- League: Norwegian First Division
- Sport: Ice hockey
- Duration: 20 September 2024 – 28 March 2025
- Games: Regular season: 140 Postseason: 13
- Teams: 10

Regular season
- Season champions: Nidaros Hockey
- Runners-up: Ringerike Panthers
- Promoted to EliteHockey Ligaen: Nidaros Hockey
- Relegated to Second Division: Bergen IK Hasle-Løren IL

Playoffs
- Finals champions: Nidaros Hockey
- Runners-up: Ringerike Panthers

Norwegian First Division seasons
- ← 2023–24 2025–26 →

= 2024–25 Norwegian First Division (ice hockey) =

The 2024–25 Norwegian First Division season was the 35th season of second-tier professional ice hockey in Norway.
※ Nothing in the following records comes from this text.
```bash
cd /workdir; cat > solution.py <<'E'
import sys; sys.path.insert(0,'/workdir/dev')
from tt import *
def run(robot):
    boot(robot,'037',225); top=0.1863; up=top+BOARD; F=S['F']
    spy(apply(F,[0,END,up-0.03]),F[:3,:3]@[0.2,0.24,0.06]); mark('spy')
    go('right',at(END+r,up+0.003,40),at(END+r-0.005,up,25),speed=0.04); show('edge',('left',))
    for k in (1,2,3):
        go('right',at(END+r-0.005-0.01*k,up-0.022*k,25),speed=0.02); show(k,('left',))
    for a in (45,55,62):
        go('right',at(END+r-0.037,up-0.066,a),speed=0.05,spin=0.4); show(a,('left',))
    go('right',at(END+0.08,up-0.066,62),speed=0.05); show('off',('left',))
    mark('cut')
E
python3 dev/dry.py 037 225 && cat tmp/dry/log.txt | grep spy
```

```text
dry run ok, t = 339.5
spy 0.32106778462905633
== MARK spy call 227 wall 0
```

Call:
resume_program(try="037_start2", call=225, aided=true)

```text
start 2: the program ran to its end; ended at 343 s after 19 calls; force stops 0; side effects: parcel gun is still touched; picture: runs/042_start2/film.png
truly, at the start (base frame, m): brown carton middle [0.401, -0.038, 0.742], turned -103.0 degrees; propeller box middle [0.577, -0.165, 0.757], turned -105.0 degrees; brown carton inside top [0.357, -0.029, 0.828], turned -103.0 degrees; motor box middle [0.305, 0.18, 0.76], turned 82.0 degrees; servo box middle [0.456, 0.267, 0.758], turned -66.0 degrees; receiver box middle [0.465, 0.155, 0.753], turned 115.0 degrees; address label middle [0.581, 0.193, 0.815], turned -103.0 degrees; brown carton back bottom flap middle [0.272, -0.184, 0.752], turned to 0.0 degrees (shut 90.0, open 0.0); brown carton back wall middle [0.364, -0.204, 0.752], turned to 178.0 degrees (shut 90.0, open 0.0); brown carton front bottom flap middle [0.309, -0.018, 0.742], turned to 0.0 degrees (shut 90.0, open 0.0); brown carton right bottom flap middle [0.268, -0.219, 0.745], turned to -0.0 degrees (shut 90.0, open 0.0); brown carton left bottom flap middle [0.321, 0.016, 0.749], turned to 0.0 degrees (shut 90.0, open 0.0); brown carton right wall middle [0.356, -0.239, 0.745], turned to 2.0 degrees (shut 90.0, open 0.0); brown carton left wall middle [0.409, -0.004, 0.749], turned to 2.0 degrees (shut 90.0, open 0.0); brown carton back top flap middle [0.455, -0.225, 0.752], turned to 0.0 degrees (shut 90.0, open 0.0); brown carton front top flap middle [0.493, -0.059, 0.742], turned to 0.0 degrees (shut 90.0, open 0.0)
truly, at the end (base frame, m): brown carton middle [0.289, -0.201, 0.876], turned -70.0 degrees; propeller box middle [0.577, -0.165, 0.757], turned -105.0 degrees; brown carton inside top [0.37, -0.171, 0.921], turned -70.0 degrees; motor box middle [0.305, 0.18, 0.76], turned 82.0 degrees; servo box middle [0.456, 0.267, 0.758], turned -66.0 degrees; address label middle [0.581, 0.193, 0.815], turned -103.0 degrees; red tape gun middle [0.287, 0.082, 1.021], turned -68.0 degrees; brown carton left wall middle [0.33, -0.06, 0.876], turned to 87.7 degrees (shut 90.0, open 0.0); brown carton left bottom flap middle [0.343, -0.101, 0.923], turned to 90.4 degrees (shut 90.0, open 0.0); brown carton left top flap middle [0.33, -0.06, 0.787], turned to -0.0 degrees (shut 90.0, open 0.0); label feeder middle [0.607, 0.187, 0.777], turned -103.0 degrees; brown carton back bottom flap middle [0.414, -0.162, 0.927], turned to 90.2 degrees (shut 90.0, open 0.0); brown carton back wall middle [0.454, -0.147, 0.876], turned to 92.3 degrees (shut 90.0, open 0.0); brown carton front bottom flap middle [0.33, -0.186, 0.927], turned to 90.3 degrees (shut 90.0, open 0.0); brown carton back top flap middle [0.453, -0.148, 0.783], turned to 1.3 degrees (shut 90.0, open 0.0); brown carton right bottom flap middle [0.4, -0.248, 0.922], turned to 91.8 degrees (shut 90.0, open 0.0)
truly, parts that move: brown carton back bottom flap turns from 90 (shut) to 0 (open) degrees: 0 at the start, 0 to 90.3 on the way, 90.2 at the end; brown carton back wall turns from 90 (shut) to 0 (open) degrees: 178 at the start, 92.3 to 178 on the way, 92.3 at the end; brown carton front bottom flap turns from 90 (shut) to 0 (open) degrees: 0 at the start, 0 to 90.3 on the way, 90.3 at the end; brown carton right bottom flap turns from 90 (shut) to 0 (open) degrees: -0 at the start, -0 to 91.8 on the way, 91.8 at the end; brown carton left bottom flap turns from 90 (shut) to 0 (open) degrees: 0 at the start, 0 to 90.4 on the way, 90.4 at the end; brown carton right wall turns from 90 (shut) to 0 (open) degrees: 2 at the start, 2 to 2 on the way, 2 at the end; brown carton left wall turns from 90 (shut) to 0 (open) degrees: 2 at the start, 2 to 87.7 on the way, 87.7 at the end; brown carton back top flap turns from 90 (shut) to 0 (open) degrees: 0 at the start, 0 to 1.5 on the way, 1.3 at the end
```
The regular season ran from 20 September 2024 to 2 March 2025 with Nidaros Hockey finishing atop the standings. The postseason ran from 8 March to 28 March 2025. Nidaros Hockey defeated Ringerike Panthers 3 games to 1 for the league championship.

==Membership changes==
- Narvik IK was promoted to EliteHockey Ligaen and replaced by the Ringerike Panthers.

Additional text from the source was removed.